How Moms Can Help Their Teenage Daughters Build Self-Confidence

When I think of my teenage years, I mostly remember how incredibly insecure I was. I was insecure about my looks, about what people thought of me and I felt a constant pressure to be accepted.
This post was published on the now-closed HuffPost Contributor platform. Contributors control their own work and posted freely to our site. If you need to flag this entry as abusive, send us an email.

"Becoming yourself is really hard and confusing and it's a process to get there."
-- Emma Watson during her speech at the MTV Movie Awards, 14 April 2013

When I think of my teenage years, I mostly remember how incredibly insecure I was. I was insecure about my looks, about what people thought of me and I felt a constant pressure to be accepted. It was definitely not an easy time, but I found a way through it when I learned to consciously build my self-confidence. Becoming yourself is indeed 'really hard and confusing,' but the 'process of getting there' is, in my opinion, a lot easier when you have a good level of self-confidence.

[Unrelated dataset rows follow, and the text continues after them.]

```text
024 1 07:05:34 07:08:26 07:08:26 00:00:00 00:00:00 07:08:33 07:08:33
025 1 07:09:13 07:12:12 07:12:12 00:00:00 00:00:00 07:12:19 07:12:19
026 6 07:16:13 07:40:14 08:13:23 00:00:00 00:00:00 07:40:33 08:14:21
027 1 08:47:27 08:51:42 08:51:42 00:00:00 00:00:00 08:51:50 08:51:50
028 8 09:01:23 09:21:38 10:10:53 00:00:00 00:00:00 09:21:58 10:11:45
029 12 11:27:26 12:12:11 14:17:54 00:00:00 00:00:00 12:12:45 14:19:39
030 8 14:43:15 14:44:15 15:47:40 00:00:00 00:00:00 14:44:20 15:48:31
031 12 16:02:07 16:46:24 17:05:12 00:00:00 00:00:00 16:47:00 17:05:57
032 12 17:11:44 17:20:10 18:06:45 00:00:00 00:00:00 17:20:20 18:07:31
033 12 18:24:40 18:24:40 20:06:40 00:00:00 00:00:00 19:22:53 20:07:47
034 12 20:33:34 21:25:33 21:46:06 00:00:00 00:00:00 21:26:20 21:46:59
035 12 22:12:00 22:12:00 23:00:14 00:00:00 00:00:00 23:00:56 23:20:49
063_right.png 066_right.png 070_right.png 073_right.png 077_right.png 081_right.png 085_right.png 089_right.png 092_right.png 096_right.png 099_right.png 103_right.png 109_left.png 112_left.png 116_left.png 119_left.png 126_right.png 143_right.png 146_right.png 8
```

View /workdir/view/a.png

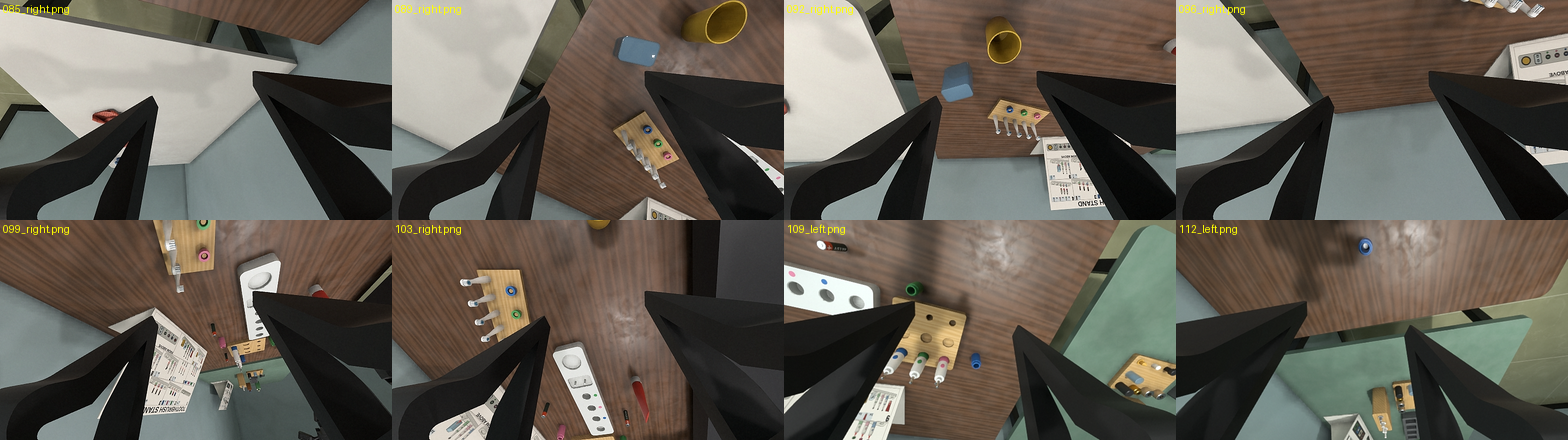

Unfortunately, many teenage girls growing up in today's society are finding it more and more difficult to maintain their self-esteem; "friendships, relationships and peers don't come easy, and society and the media are putting higher and higher standards on girls to be so called 'perfect'", says Lauren Galley, President of Girls Above Society and author of the empowerment guide for teenage girls.

In many of her talks and writings, Lauren also emphasizes the importane of a good and strong mother-daughter relationship, especially when it comes to helping their daughters to build self-esteem. I couldn't agree more with her. But how do you help your daughter to build self-confidence? Lauren and I sat together and wrote a guide.

How You can Help to Build your Daughters Self-Confidence!

1. Dedicate one dinner a week to giving each other compliments!

Lauren: Compliments and encouragement are powerful reminders that we can accomplish great things in our daily lives. We are a product of our surroundings to a certain extent. If we grew up in a household where our mother rarely complimented or encouraged us, we would be likely to pass on that attitude to others in our lives. It is important to learn to give compliments as well as accept them. Many young girls are jealous and selfish because they have not learned this giving behavior.

Merel: As a mother, it can be challenging sometimes to find the time and the motivation to compliment your daughter; we often get caught up in our day-to-day life and sometimes it's just 'hard' to find something we could compliment. But giving each other compliments will change the energy in the house and in your relationship. Just set one day a week as the moment that you (or your family) will share compliments with each other. It can be 'awkward' to start this process, but it will be very rewarding. Also, the rule is just to listen and say thank you after you received the compliment -- no discussions necessary :)

2. Set boundaries (and reflect on the results of setting them).

Lauren: Respect carries a young girl very far in life. Learning respect not only gives you boundaries for your morals and values, it can define your reputation with your peers and elders. Having respect for yourself can give one a sense of empowerment to make good choices as we go through our journey of life. Girls learn respect from mothers who themselves make good choices and have attained standards they wish to live by. Kindness, however, can be taken too far when mothers allow themselves to be pushovers giving their daughters everything they ask for. Boundaries and practical decisions will earn your daughter's respect.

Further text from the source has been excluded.